Design criterion of critical mode ejector for PEMFC hydrogen supply and recycle system

Most studies on hydrogen ejectors focus on enhancing recirculation capability and extending the working range through structural optimization or innovation. Its wide application is limited by its performance deterioration dramatically due to its operating point slipping into the subcritical region under dynamic or fluctuating conditions. However, the criterion for ensuring and evaluating its operational stability is still lacking. Therefore, this study proposes a design criterion for stable and efficient hydrogen ejector, and a critical mode ejector is designed under the criterion. The internal flow characteristics, recirculation capability, and operational stability of the designed ejector are analyzed using an experimentally validated 2D axisymmetric CFD model. The findings indicate that the increase in primary flow pressure may decrease the critical recirculation ratio (ω⁎), but effectively increase the critical back pressure (pc⁎). In addition, the ω⁎ increases roughly linearly as secondary flow pressure rises, while the pc⁎ is less affected by it.
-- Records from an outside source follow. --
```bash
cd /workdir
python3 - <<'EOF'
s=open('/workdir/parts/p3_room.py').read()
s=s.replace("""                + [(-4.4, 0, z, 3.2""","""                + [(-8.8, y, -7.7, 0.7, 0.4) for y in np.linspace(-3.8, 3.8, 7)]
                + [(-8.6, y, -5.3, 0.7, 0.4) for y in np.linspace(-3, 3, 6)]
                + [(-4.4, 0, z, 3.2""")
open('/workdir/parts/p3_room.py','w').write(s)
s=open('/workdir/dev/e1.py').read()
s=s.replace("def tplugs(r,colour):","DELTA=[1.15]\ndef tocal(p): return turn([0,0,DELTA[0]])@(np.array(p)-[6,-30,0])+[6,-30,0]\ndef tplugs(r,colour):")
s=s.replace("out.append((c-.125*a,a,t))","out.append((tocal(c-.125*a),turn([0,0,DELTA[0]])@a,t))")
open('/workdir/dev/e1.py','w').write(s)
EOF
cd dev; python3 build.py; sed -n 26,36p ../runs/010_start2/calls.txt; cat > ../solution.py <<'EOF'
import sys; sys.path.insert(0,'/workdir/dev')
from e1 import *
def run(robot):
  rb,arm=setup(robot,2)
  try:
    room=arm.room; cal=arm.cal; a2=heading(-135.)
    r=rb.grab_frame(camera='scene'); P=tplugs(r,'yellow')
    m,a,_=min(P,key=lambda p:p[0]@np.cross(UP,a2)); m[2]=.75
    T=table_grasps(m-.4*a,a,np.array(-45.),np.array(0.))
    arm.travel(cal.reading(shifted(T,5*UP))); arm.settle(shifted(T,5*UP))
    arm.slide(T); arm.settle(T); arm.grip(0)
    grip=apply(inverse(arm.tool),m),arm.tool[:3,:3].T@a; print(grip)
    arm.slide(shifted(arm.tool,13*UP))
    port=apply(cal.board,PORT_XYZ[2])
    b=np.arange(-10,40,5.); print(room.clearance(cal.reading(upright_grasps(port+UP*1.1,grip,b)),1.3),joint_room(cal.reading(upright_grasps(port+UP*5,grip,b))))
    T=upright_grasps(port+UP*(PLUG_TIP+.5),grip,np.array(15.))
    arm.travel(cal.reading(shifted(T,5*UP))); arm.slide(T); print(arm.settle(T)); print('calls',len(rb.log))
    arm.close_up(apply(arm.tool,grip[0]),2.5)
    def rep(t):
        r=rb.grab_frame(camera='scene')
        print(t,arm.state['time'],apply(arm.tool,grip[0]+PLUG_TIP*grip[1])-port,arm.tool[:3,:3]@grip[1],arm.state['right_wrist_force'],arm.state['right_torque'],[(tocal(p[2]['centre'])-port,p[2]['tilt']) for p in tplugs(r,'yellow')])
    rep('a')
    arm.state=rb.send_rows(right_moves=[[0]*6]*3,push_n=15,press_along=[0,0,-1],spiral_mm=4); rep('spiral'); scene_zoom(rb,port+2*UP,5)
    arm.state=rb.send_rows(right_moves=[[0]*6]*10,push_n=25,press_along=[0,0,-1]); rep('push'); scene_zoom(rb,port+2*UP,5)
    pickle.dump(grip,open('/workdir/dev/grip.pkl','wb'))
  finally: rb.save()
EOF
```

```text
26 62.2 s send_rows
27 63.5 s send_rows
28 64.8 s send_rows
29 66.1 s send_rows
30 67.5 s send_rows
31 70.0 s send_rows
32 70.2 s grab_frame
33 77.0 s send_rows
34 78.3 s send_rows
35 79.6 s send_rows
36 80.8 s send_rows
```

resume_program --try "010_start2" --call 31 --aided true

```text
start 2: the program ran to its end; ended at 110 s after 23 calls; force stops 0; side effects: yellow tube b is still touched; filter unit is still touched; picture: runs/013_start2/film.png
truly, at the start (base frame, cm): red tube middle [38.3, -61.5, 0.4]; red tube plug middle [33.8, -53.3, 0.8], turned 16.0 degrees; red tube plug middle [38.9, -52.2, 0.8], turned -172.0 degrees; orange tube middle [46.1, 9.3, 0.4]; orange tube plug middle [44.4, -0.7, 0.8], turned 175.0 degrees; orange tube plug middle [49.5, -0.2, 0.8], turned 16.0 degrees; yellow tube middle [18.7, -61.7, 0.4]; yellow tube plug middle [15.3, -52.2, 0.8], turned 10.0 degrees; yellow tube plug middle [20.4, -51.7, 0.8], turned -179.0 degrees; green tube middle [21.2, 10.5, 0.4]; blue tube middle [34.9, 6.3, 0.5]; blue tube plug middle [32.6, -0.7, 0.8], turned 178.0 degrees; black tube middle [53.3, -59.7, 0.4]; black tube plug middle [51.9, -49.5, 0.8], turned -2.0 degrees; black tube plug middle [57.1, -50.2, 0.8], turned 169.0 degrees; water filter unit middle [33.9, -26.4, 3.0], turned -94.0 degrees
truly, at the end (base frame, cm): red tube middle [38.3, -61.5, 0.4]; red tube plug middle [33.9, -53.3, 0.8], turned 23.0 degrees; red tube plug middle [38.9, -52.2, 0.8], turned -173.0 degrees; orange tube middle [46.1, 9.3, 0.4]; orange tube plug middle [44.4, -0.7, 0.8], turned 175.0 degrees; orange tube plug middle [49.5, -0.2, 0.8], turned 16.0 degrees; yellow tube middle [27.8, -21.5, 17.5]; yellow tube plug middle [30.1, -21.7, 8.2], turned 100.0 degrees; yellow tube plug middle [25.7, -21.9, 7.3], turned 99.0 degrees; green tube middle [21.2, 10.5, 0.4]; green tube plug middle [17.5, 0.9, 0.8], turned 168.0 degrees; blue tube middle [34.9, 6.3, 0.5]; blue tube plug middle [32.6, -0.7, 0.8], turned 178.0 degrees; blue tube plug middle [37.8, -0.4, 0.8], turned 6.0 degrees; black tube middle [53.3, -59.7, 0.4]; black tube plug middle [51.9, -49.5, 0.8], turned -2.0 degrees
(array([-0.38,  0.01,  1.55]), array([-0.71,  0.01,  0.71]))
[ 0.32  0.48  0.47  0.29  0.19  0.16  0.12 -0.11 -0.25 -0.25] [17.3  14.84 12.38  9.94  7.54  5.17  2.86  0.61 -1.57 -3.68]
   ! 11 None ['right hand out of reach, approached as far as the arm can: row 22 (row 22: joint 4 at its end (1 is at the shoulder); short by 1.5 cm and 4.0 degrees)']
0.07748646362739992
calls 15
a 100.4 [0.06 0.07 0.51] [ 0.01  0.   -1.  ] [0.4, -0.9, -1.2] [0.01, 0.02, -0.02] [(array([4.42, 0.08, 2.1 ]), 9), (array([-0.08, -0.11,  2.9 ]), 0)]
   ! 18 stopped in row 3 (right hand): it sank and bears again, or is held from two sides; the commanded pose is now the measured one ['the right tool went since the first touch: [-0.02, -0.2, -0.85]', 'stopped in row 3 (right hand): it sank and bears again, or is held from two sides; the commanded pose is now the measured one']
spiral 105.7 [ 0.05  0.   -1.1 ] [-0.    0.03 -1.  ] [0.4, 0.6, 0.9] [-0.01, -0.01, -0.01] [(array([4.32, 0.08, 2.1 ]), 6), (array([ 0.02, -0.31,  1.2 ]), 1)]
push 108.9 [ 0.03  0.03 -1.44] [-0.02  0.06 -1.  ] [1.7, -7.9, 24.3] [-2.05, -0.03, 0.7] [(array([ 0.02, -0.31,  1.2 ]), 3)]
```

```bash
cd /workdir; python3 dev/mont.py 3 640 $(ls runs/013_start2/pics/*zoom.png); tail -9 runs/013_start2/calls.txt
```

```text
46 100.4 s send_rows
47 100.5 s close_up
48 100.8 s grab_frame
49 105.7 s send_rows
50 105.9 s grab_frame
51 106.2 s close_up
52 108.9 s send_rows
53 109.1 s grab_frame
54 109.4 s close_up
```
The ω⁎ is sensitive to anode gas relative humidity and increases with it, while its effect on pc⁎ can be disregarded. Considering both the recirculation capability and operational stability, the designed critical mode ejector can operate within a power range of 38.86–86.59 kW, with the corresponding stability margin of 5–90 kPa and minimum ω⁎ above 0.72. The designed ejector not only meets the requirement of ω but works in the critical mode over a wide power range compared to other hydrogen ejectors reported in the literature. Compared to ω⁎, pc⁎ should have a higher priority in designing hydrogen ejectors. This research may contribute to designing stable and efficient ejectors used in PEMFC and promote its wide application.